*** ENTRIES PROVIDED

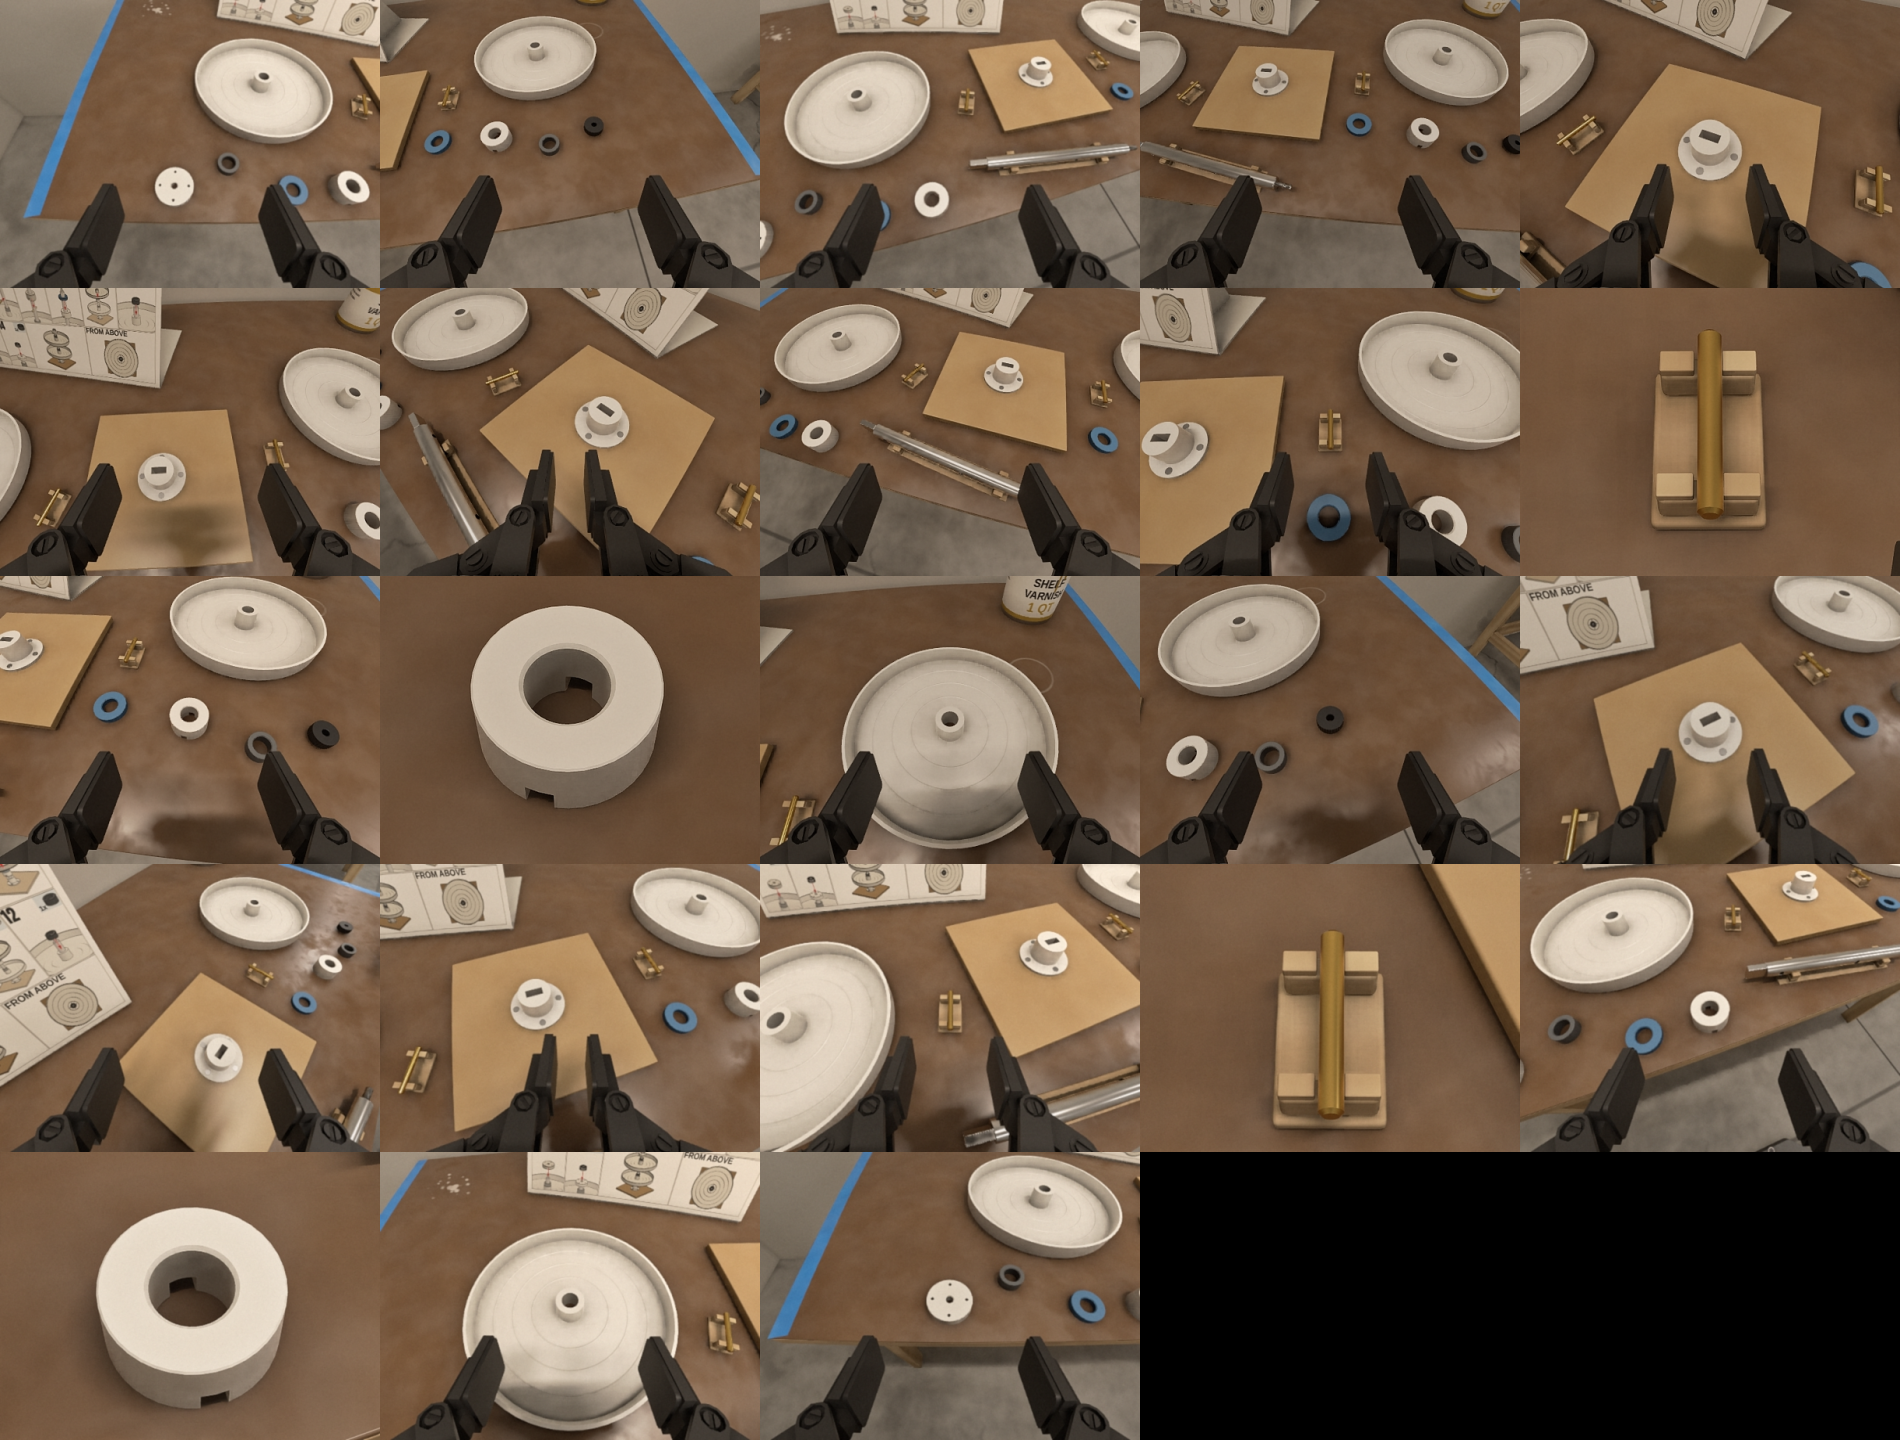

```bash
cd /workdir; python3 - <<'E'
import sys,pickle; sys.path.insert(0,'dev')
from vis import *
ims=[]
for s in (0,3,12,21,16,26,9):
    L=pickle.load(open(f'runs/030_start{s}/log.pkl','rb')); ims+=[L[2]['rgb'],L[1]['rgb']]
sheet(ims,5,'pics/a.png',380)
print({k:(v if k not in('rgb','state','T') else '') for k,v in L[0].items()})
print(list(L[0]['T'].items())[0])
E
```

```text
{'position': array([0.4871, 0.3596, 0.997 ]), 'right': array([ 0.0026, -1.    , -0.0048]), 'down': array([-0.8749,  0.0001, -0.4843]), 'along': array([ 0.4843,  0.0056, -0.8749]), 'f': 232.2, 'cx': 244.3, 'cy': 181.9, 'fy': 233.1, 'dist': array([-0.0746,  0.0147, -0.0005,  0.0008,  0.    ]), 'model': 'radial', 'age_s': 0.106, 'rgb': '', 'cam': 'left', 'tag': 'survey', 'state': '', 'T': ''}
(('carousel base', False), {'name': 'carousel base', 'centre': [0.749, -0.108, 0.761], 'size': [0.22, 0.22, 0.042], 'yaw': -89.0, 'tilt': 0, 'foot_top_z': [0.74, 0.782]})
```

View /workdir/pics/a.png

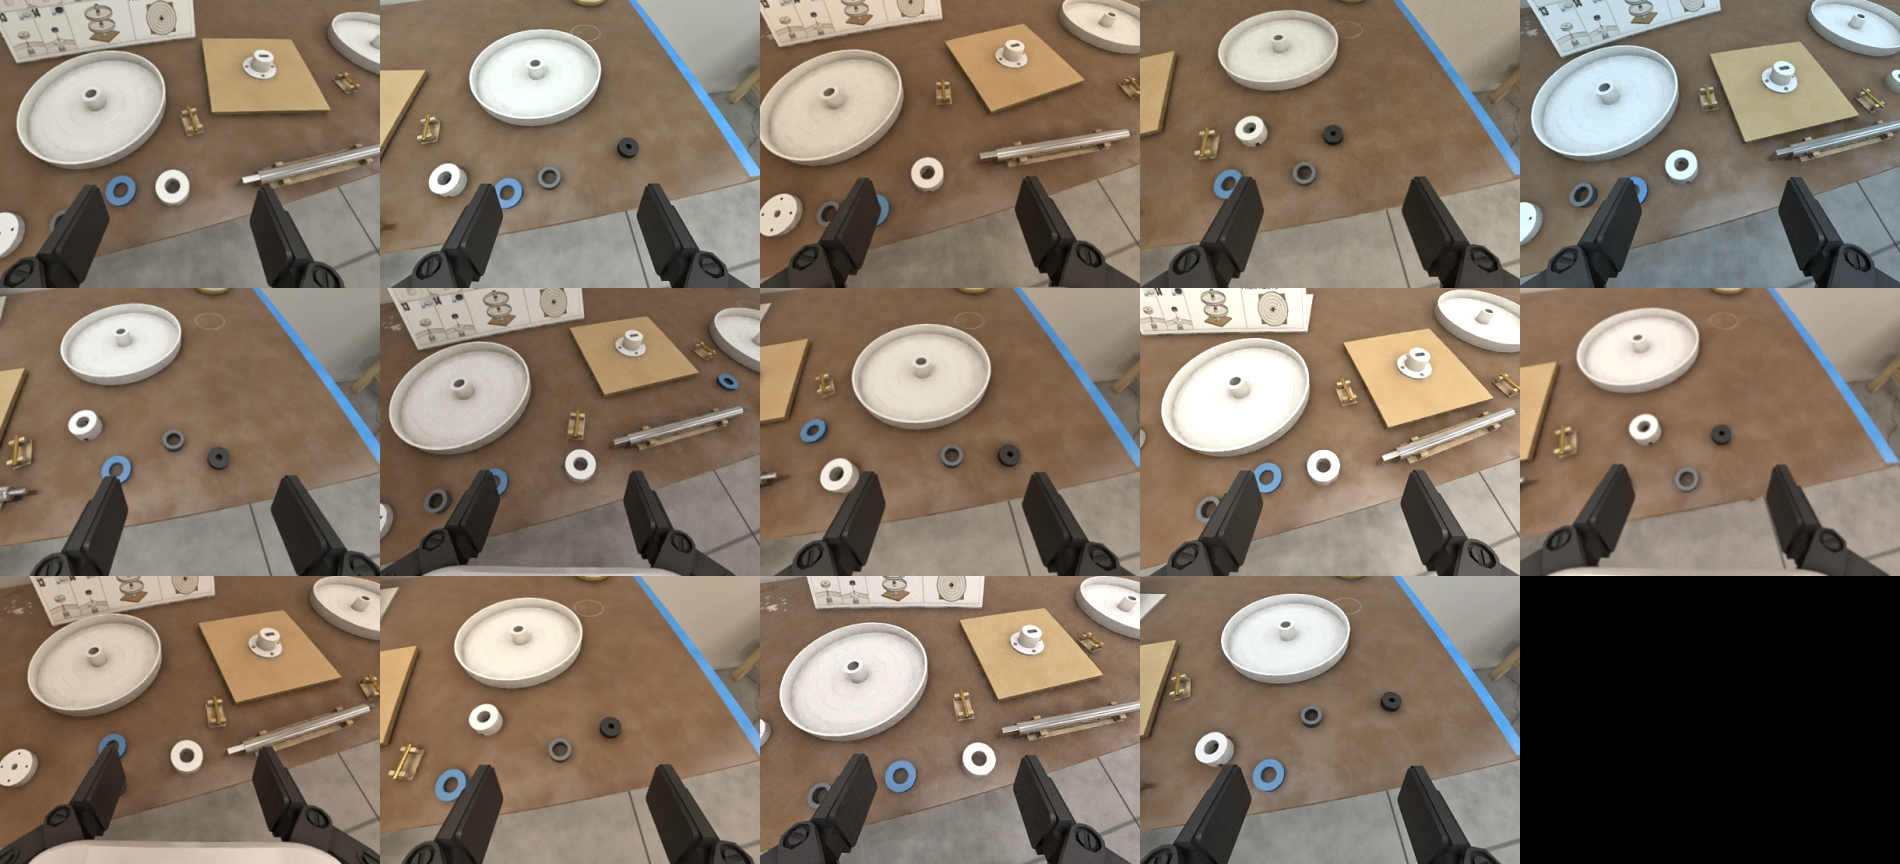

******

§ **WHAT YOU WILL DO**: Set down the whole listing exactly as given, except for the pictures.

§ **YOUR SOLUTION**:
```bash
cd /workdir; python3 - <<'E'
import sys,pickle; sys.path.insert(0,'dev')
from vis import *
ims=[]
for s in (0,3,12,21,16,26,9):
    L=pickle.load(open(f'runs/030_start{s}/log.pkl','rb')); ims+=[L[2]['rgb'],L[1]['rgb']]
sheet(ims,5,'pics/a.png',380)
print({k:(v if k not in('rgb','state','T') else '') for k,v in L[0].items()})
print(list(L[0]['T'].items())[0])
E
```

```text
{'position': array([0.4871, 0.3596, 0.997 ]), 'right': array([ 0.0026, -1.    , -0.0048]), 'down': array([-0.8749,  0.0001, -0.4843]), 'along': array([ 0.4843,  0.0056, -0.8749]), 'f': 232.2, 'cx': 244.3, 'cy': 181.9, 'fy': 233.1, 'dist': array([-0.0746,  0.0147, -0.0005,  0.0008,  0.    ]), 'model': 'radial', 'age_s': 0.106, 'rgb': '', 'cam': 'left', 'tag': 'survey', 'state': '', 'T': ''}
(('carousel base', False), {'name': 'carousel base', 'centre': [0.749, -0.108, 0.761], 'size': [0.22, 0.22, 0.042], 'yaw': -89.0, 'tilt': 0, 'foot_top_z': [0.74, 0.782]})
```

View /workdir/pics/a.png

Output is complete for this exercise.